Durante o primeiro ano do segundo mandato de Donald Trump, o vice-presidente J. D. Vance se destacou como o “durão” designado pela Casa Branca. Em vez de suavizar a imagem agressiva de Trump, ele optou por ser ainda mais incisivo, pressionando publicamente o presidente da Ucrânia, Volodimir Zelenski, defendendo uma postura rígida em relação à imigração em Minneapolis e até realizando uma viagem simbólica à Groenlândia, um desejo antigo de Trump.
Nos últimos meses, no entanto, o papel de Vance passou por uma transformação. Tornou-se um dos principais críticos internos da decisão de Trump de atacar o Irã, ao mesmo tempo em que buscou atuar como um diplomata para resolver a crise. Essa mudança de postura foi acompanhada pelo lançamento de um livro e pelo nascimento de seu filho, o que humanizou sua imagem perante o público.
Embora eu considere a nova abordagem de Vance preferível à sua versão anterior, marcada por uma política conservadora reativa, a situação política do Partido Republicano não é tão simples. Enquanto Vance tenta se posicionar como um pacificador, Marco Rubio, seu rival, tem se mostrado um competidor forte, especialmente em pesquisas para as primárias de 2028 em New Hampshire. A percepção de que Vance está vulnerável, alimentada por críticas de figuras influentes da direita, como Ben Shapiro e publicações como o Wall Street Journal, sugere que a corrida pela sucessão de Trump não será fácil para ele.

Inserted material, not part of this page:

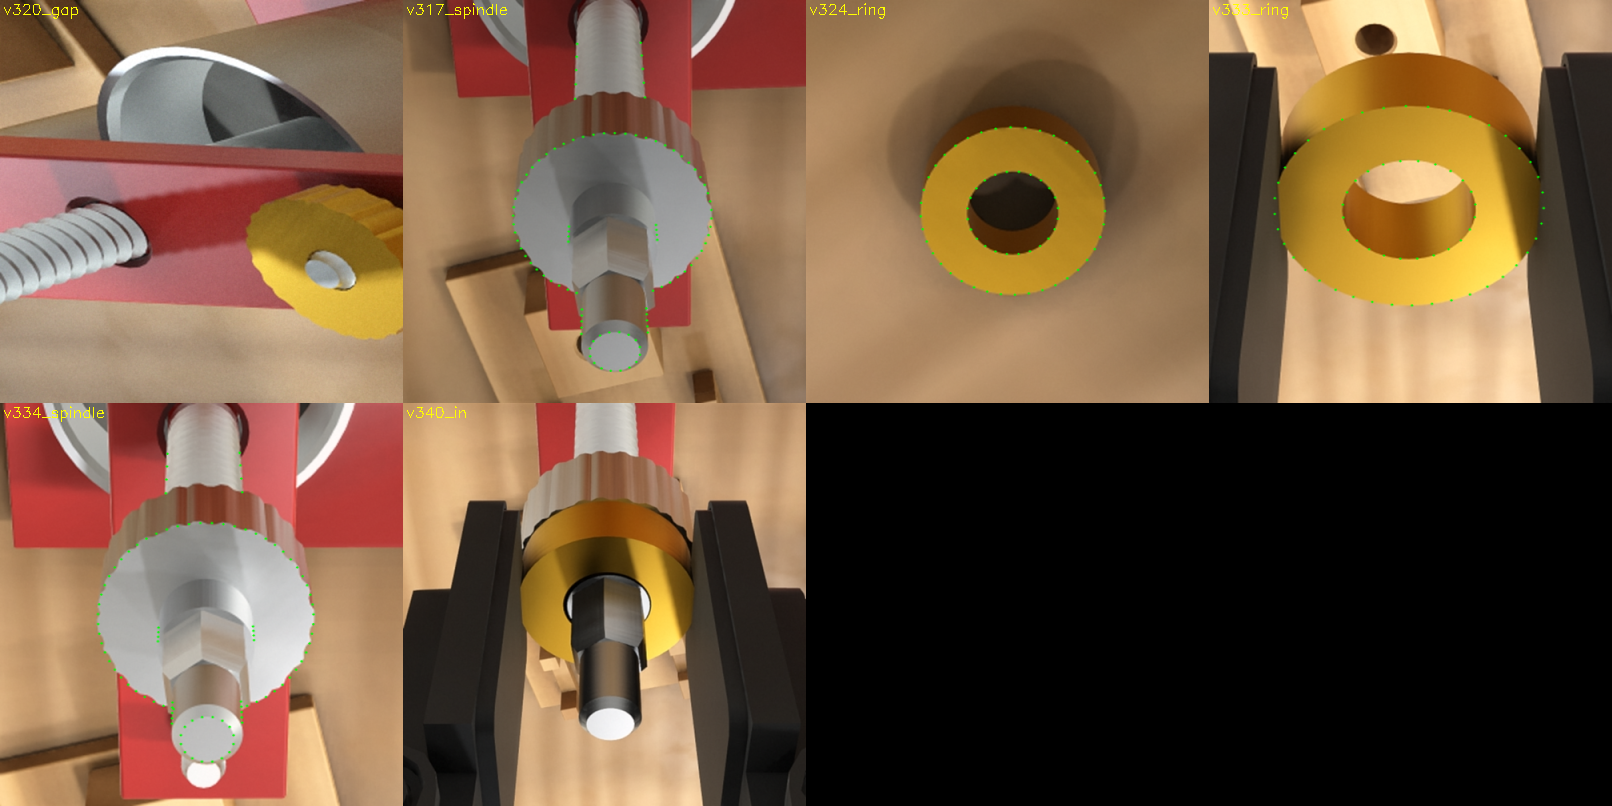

Os dados mais recentes indicam que Rubio está se aproximando de Vance nas intenções de voto, o que levanta questões sobre a viabilidade política de Vance, especialmente considerando sua oposição à guerra com o Irã. A base republicana, em sua maioria, não está disposta a ouvir que o presidente cometeu um erro ao entrar em conflito, e isso limita a capacidade de Vance de criticar a guerra sem comprometer sua lealdade a Trump.
Um possível caminho para Vance seria articular um acordo de paz que lhe permitisse se apresentar como um negociador eficaz, creditando a Trump uma vitória diplomática. No entanto, os esforços para encerrar a guerra ainda não se concretizaram, e o memorando de entendimento entre os EUA e o Irã, que ele ajudou a negociar, parece estar em um impasse, complicando ainda mais sua posição.
Os críticos de Vance enfrentam o desafio de construir uma narrativa que o retrate como suficientemente fraco para que Trump considere Rubio como um sucessor viável. Se a guerra se arrastar e terminar em um impasse, a ideia de que Vance é excessivamente pacifista pode não ressoar nas primárias republicanas. Por outro lado, se Trump intensificar a guerra e a situação se tornar um fiasco, isso poderia prejudicar todos os seus potenciais sucessores, incluindo Vance.
A única maneira de Rubio se tornar o sucessor natural de Trump seria se a guerra se tornasse um desastre, com Vance se opondo à escalada e Rubio defendendo a intervenção. Nesse cenário, Trump poderia se ver obrigado a agradecer a Rubio por uma vitória que Vance não conseguiu entregar. Assim, a dinâmica entre Vance e Rubio continua a evoluir, com ambos os lados buscando se posicionar para a corrida presidencial de 2028, enquanto a situação no Irã permanece incerta e cheia de desafios.